フランク永井が死んだ。
戦後の歌謡史に残るムード歌謡の代名詞だった。低音の伸びのある甘い歌声だった。
戦後、米軍キャンプのクラブで歌い始め、のど自慢荒らしから歌い手になったというストーリーも、いかにも昭和の歌手だ。
叔母がラジオでフランクを聴いて、どんなダンディな歌手なのだろうかと実演を観に行ってがっかりしたと言ってたが、まぁ決して男前ではなかった。タクシーの運転手が背広に着替えて出てきたような雰囲気を持っていた。
「有楽町で逢いましょう」は有楽町そごう開店時のCMソング。
二村貞一が戦前歌った「君恋し」をドドンパのリズムで歌った。
「東京ナイトクラブ」は松尾和子とのデュエット。
戦後の高度成長で小金を持った男たちのために、ナイトクラブは
燦然と夜空にきらめいた。
その時代が、まさにフランクの全盛時代といえる。
表題の「西銀座駅前」など東京っぽいイメージを歌った一方、一連の大阪物といえる石浜恒夫作詞の楽曲がある。「こいさんのラブコール」「大阪ぐらし」「大阪ろまん」・・・なんだかベタついて好かんかったが、今となってはちょっといい。
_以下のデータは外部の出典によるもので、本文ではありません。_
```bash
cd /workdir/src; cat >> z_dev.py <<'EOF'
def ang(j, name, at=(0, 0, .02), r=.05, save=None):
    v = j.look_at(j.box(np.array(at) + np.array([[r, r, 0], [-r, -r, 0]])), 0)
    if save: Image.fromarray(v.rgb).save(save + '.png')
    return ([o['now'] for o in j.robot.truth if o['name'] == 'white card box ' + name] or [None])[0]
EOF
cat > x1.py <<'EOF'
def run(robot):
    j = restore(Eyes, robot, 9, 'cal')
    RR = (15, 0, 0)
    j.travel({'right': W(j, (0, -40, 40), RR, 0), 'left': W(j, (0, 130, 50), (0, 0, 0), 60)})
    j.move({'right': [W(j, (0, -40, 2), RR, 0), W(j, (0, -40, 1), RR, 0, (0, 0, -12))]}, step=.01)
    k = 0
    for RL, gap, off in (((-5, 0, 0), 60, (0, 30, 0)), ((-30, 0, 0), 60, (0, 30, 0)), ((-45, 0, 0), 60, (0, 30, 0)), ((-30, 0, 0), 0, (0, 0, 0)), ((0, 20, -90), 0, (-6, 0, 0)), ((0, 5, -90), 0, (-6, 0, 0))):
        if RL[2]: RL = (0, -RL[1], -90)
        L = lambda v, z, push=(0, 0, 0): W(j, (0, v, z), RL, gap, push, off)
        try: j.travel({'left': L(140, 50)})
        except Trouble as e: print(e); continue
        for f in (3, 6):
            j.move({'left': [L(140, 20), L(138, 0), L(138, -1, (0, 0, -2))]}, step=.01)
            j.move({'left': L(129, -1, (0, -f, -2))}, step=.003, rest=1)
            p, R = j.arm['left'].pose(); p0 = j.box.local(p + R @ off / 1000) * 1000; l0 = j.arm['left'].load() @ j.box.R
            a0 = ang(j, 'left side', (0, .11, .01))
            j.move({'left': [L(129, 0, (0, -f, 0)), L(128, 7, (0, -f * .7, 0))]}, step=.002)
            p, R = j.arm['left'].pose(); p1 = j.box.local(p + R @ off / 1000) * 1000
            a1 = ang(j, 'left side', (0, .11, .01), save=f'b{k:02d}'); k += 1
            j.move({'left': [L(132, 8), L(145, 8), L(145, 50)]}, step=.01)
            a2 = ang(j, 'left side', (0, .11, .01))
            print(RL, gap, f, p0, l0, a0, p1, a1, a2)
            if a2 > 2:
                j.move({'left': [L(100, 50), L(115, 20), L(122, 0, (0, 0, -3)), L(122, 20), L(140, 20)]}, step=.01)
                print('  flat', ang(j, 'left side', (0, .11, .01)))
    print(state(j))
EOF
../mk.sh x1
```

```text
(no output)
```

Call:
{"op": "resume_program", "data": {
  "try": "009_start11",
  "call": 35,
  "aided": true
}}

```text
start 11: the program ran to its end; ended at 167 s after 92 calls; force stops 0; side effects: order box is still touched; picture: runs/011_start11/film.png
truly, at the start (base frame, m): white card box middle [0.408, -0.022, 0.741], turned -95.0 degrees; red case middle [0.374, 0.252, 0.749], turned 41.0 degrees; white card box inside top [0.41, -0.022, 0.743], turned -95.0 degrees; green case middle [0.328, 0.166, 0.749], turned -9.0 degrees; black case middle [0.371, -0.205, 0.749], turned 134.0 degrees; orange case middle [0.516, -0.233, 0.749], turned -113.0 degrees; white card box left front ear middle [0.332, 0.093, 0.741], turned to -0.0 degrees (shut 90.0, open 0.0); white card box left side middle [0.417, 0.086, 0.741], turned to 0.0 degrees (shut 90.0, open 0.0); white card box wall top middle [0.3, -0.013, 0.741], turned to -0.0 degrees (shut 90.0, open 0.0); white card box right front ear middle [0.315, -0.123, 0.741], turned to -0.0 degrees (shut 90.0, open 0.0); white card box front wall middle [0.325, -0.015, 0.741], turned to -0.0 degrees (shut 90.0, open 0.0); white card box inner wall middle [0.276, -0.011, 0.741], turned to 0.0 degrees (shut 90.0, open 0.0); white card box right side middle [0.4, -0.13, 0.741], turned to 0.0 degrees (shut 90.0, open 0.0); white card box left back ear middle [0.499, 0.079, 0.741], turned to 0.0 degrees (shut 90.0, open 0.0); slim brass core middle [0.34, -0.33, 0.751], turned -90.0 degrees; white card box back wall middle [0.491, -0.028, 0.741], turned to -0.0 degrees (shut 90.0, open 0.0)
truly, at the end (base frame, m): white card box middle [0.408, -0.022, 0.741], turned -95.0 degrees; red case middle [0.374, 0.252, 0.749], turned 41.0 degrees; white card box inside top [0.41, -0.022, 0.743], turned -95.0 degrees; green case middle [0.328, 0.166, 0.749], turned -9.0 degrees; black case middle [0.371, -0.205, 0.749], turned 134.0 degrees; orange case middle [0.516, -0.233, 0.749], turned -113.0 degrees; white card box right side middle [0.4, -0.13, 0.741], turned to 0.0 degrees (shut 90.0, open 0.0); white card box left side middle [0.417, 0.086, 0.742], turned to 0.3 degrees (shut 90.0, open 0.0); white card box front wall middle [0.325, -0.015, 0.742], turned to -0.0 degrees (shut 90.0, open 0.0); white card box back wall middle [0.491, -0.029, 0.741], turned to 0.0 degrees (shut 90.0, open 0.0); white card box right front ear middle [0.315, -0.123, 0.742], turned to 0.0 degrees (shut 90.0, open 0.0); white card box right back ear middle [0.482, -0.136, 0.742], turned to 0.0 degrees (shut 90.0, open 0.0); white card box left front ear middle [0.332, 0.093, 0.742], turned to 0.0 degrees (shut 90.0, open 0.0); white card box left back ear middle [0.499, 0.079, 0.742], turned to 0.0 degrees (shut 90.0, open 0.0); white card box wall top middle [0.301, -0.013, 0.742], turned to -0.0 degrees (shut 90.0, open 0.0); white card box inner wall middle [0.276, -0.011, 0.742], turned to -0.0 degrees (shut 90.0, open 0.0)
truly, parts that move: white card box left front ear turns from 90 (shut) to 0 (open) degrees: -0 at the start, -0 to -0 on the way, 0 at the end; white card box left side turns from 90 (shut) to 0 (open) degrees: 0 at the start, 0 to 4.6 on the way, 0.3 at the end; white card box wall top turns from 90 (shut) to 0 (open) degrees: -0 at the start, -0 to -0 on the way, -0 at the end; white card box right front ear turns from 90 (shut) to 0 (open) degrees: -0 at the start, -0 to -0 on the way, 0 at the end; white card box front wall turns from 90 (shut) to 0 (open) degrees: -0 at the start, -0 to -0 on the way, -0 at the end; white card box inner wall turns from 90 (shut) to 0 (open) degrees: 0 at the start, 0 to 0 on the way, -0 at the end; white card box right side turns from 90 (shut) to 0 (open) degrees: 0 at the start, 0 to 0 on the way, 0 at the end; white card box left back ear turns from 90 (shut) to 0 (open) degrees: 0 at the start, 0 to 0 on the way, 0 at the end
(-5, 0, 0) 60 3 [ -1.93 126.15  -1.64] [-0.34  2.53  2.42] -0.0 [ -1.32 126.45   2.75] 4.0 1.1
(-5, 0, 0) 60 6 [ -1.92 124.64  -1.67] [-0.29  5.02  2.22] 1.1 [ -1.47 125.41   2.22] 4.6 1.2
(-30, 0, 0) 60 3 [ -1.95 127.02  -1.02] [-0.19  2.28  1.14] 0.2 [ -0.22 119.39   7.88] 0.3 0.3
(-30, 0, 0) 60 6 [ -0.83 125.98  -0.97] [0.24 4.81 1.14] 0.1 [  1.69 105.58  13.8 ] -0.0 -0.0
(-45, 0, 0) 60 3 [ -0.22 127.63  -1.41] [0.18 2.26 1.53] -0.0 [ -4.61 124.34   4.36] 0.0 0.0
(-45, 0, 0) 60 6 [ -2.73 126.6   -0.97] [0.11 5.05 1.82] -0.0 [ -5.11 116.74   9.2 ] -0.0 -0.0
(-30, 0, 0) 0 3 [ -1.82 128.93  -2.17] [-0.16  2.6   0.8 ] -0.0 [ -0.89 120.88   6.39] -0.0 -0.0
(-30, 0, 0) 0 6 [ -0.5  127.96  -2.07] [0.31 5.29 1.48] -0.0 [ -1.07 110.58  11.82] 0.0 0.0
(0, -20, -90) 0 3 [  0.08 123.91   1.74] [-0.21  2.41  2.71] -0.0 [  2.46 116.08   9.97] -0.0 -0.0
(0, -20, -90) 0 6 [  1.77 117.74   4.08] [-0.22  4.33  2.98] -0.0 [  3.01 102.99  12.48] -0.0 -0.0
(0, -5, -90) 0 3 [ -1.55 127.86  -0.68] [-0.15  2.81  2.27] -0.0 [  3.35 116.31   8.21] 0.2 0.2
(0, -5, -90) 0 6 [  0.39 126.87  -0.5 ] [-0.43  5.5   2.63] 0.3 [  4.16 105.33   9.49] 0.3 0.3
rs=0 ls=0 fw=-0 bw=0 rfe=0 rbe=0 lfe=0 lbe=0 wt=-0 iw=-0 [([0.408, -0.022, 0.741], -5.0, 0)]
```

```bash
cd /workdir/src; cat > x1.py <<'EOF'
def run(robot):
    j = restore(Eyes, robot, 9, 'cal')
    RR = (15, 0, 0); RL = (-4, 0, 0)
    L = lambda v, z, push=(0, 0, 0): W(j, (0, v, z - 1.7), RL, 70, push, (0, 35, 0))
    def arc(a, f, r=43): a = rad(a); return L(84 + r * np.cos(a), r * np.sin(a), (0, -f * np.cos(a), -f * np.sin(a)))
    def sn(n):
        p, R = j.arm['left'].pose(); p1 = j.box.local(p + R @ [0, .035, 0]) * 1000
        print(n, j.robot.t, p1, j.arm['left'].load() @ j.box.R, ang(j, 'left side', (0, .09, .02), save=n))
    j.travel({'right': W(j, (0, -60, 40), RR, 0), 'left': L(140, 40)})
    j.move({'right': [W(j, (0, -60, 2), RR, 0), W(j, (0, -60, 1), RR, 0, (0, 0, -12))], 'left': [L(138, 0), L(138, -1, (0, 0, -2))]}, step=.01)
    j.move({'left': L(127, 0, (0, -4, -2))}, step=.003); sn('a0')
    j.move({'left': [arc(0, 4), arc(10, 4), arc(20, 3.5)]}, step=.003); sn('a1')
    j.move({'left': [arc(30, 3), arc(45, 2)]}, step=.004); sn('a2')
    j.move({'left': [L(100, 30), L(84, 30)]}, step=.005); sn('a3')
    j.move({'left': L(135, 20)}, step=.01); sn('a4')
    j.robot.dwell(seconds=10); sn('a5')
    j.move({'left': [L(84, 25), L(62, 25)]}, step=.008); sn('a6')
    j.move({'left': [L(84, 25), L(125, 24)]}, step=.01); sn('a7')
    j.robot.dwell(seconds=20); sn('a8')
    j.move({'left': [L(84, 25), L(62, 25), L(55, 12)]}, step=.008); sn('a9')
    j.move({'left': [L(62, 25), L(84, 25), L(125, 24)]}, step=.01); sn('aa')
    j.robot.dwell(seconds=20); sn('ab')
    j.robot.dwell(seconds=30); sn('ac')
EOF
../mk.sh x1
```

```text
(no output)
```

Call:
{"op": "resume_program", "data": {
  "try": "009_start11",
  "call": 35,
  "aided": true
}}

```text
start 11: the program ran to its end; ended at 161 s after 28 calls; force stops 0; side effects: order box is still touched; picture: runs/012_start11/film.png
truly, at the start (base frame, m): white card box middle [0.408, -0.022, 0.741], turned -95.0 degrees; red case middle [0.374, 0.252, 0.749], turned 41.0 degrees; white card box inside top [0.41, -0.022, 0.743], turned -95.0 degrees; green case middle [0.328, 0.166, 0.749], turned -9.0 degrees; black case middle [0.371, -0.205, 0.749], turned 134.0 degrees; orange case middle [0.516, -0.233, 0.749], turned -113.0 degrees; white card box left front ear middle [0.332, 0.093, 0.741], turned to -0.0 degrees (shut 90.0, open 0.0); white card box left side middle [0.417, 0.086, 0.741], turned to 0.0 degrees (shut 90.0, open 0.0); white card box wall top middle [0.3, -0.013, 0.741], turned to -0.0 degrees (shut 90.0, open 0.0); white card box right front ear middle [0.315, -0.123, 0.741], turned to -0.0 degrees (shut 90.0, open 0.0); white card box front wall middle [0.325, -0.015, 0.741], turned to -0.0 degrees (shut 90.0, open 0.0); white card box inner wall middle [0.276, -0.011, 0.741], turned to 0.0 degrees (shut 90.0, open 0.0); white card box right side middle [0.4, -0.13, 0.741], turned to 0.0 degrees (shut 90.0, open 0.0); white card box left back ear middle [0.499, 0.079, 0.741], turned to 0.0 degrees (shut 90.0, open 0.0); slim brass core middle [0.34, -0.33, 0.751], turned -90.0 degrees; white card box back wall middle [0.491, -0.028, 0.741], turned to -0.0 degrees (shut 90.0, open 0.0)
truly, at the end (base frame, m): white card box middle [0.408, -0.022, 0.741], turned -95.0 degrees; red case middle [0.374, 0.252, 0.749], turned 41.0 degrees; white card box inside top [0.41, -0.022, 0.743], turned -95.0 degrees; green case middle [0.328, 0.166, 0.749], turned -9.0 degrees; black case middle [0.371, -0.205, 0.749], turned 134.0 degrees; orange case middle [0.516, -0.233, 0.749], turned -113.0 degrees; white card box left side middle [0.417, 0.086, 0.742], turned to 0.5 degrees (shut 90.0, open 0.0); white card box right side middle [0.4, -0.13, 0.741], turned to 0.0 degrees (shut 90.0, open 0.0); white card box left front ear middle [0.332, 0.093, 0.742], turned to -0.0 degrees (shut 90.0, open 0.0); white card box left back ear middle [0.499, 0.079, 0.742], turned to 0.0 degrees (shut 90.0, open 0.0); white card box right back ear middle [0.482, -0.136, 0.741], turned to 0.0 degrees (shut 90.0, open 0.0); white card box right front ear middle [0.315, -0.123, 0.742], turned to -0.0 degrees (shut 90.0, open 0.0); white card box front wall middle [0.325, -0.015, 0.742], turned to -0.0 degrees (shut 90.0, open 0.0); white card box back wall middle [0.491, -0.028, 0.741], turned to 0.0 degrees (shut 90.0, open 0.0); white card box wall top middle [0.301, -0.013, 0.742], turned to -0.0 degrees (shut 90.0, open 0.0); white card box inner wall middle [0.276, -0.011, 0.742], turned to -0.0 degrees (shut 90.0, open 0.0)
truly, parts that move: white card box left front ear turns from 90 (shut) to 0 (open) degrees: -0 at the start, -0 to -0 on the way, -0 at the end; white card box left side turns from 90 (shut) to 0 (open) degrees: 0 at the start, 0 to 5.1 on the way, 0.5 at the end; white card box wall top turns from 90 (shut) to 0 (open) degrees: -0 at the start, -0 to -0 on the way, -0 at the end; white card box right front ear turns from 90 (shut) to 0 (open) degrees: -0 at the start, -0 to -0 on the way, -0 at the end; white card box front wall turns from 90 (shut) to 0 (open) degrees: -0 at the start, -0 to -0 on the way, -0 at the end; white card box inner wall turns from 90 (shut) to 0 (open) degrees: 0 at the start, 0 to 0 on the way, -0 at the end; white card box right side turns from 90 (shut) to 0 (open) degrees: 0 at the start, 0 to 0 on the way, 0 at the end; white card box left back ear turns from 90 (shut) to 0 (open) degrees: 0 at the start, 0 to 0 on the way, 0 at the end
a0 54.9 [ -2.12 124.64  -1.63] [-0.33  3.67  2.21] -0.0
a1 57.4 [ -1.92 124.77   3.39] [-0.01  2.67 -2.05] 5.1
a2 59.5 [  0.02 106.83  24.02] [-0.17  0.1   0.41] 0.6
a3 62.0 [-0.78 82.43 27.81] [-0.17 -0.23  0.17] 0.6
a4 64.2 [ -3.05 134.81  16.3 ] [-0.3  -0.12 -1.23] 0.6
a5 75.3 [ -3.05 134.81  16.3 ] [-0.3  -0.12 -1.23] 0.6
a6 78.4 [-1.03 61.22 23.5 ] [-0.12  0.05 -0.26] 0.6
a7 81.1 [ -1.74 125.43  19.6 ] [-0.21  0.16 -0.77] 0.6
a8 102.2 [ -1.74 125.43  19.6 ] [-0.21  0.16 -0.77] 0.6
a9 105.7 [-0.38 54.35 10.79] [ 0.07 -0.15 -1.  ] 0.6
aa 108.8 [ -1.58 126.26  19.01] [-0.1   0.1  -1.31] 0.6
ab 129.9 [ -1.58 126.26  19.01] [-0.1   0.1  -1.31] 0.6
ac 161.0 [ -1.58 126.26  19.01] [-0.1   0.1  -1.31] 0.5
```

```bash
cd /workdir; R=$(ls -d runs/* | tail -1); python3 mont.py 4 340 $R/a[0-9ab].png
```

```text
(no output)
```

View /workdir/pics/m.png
晩年の石浜恒夫氏に病院でお会いしたことがある。作家藤沢桓夫の身内ということで、大阪の作家、ことに織田作之助と親交があった。凡百の歌とちがい、独特の詩情があふれているので、どこかで見かけたら味わってみてほしい。
フランク後期の「公園の手品師」は、ABC(朝日放送)ホームソングというシリーズの中で生まれた佳曲。今年出した長谷川きよしのアルバムにカバーされていた。ジャンル分けはしにくいが、とてもいい歌だ。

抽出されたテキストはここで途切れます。